Он упал на колени к моим ногам и взмолился:
– Дон Мигель! Ради бога! Я хочу жить, хочу быть самим собой!
– Это невозможно, бедный Аугусто. – Я взял его за руку и поднял. – Невозможно! Так у меня написано и обжалованию не подлежит; ты не можешь больше жить. Что с тобой делать, я уже не знаю. Когда господь не знает, что с нами делать, он убивает нас. И я, кроме того, не могу забыть о твоем намерении убить меня.
– Но ведь я, дон Мигель…
– Это не важно, я знаю, что говорю. Если я тебя не убью, да побыстрей, боюсь, как бы ты в конце концов не убил меня.
– Но разве мы не договорились?
– Это невозможно, Аугусто, невозможно. Пришел твой час. Все уже написано, я не могу отступать. Ты умрешь. Да и что хорошего осталось тебе в жизни?
– Но умоляю вас! Ради бога!
– Никакой бог тебе уже не поможет. Уходи!
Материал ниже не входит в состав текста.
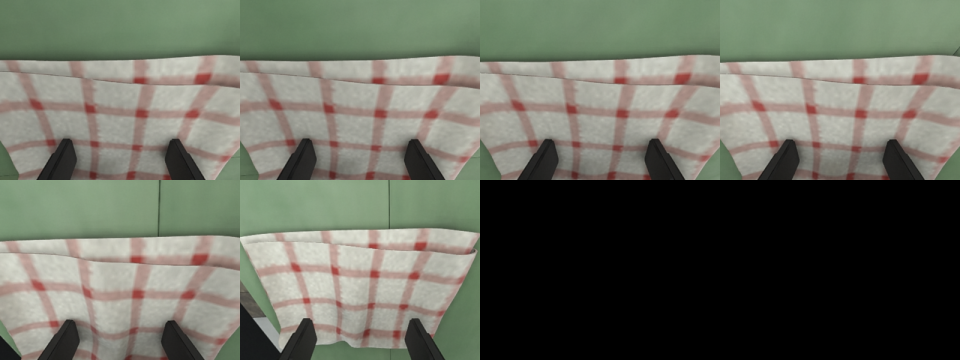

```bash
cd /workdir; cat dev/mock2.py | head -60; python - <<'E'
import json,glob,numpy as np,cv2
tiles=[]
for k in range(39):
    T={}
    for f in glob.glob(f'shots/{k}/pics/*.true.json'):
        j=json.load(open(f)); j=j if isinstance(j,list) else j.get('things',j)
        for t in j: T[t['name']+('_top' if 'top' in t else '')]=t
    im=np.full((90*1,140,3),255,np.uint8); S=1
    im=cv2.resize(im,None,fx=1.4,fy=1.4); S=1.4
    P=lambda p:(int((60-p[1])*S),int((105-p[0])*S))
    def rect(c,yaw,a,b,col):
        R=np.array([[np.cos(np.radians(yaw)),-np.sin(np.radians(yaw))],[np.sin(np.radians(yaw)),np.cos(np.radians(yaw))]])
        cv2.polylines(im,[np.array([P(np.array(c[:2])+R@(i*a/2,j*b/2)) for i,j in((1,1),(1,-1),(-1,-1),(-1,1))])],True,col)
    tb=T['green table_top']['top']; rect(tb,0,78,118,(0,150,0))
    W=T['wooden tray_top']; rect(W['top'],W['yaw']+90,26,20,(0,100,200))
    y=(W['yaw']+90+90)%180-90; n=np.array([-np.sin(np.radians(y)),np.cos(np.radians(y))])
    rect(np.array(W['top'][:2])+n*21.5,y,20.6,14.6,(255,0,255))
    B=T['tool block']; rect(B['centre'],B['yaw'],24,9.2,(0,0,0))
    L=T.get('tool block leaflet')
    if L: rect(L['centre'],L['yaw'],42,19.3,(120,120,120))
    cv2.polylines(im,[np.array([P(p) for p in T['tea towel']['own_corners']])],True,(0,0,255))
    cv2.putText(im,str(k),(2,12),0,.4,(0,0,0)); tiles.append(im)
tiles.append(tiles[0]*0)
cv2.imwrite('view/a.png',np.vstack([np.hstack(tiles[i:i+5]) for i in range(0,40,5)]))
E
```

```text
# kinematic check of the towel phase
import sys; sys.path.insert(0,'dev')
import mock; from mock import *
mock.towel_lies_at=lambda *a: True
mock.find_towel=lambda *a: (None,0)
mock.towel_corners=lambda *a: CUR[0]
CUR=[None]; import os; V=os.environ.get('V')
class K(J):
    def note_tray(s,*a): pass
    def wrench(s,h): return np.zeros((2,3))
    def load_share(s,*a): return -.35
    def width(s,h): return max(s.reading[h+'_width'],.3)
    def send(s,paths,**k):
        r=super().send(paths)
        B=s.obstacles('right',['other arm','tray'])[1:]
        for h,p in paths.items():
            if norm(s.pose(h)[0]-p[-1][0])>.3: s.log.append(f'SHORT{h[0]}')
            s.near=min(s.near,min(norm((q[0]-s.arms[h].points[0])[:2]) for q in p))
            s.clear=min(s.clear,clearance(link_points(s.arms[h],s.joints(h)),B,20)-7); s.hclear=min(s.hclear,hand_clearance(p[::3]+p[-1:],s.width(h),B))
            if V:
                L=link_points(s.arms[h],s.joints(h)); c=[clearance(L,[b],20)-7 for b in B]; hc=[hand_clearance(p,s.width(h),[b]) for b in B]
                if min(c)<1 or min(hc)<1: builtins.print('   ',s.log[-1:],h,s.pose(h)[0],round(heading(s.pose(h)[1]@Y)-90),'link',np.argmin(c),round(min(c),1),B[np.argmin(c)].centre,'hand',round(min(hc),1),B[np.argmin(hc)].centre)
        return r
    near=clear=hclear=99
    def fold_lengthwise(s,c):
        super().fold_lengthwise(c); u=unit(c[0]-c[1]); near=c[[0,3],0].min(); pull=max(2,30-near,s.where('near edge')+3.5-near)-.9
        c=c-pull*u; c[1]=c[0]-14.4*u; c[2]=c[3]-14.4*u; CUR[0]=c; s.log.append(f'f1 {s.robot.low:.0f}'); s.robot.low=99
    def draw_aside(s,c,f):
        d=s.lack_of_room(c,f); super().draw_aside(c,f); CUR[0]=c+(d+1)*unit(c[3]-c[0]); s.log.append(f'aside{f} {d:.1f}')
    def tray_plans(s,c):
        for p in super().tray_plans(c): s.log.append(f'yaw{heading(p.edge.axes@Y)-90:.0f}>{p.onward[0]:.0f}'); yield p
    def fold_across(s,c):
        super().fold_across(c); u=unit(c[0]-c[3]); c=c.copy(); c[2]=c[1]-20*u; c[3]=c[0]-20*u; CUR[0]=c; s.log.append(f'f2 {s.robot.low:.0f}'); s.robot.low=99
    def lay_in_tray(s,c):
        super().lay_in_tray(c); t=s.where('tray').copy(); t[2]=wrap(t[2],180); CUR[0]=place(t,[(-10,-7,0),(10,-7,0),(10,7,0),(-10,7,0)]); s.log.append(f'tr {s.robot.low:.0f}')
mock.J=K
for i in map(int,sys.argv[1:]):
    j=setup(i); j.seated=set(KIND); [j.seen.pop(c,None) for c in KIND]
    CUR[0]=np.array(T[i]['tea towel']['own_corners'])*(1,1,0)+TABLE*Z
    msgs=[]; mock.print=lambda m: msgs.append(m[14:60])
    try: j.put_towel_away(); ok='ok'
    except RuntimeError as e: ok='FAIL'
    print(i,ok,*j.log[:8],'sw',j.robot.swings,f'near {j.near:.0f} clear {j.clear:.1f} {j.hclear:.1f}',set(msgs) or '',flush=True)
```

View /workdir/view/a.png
– Так, значит, нет? – сказал он мне. – Значит, нет? Вы не хотите оставить мне мое "я", не дадите мне выйти из тумана, жить, жить, видеть себя, слышать себя, осязать, ощущать себя, страдать, жить. Значит, вы этого не хотите? Значит, я должен умереть выдуманным персонажем? Хорошо же, дорогой мой создатель дон Мигель, вы тоже умрете, вы тоже. И вернетесь в ничто, откуда вышли… Бог перестанет видеть вас во сне! Вы умрете, да, умрете, хотя и не желаете того; умрете вы и все, кто читает паю историю, все, все, все до единого! Вымышленные существа, как и я, такие же, как я! Умрете все, все, все! Это говорю вам я, Аугусто Перес, вымышленный персонаж, как и вы, руманический герой, как и вы. Ибо вы, Дон Мигель, мой создатель, тоже не что иное, как руманическое существо, и руманические существа все ваши читатели, как и я, как Аугусто Перес, ваша жертва.
– Жертва? – воскликнул я.
– Да, жертва! Придумали меня, чтобы затем убить! Вы тоже умрете! Тот, кто выдумывает, выдуман сам, а кто выдуман, тот умрет. Вы умрете, дон Мигель! Умрете вы и все, кто обо мне думает. Раз так – умрете все!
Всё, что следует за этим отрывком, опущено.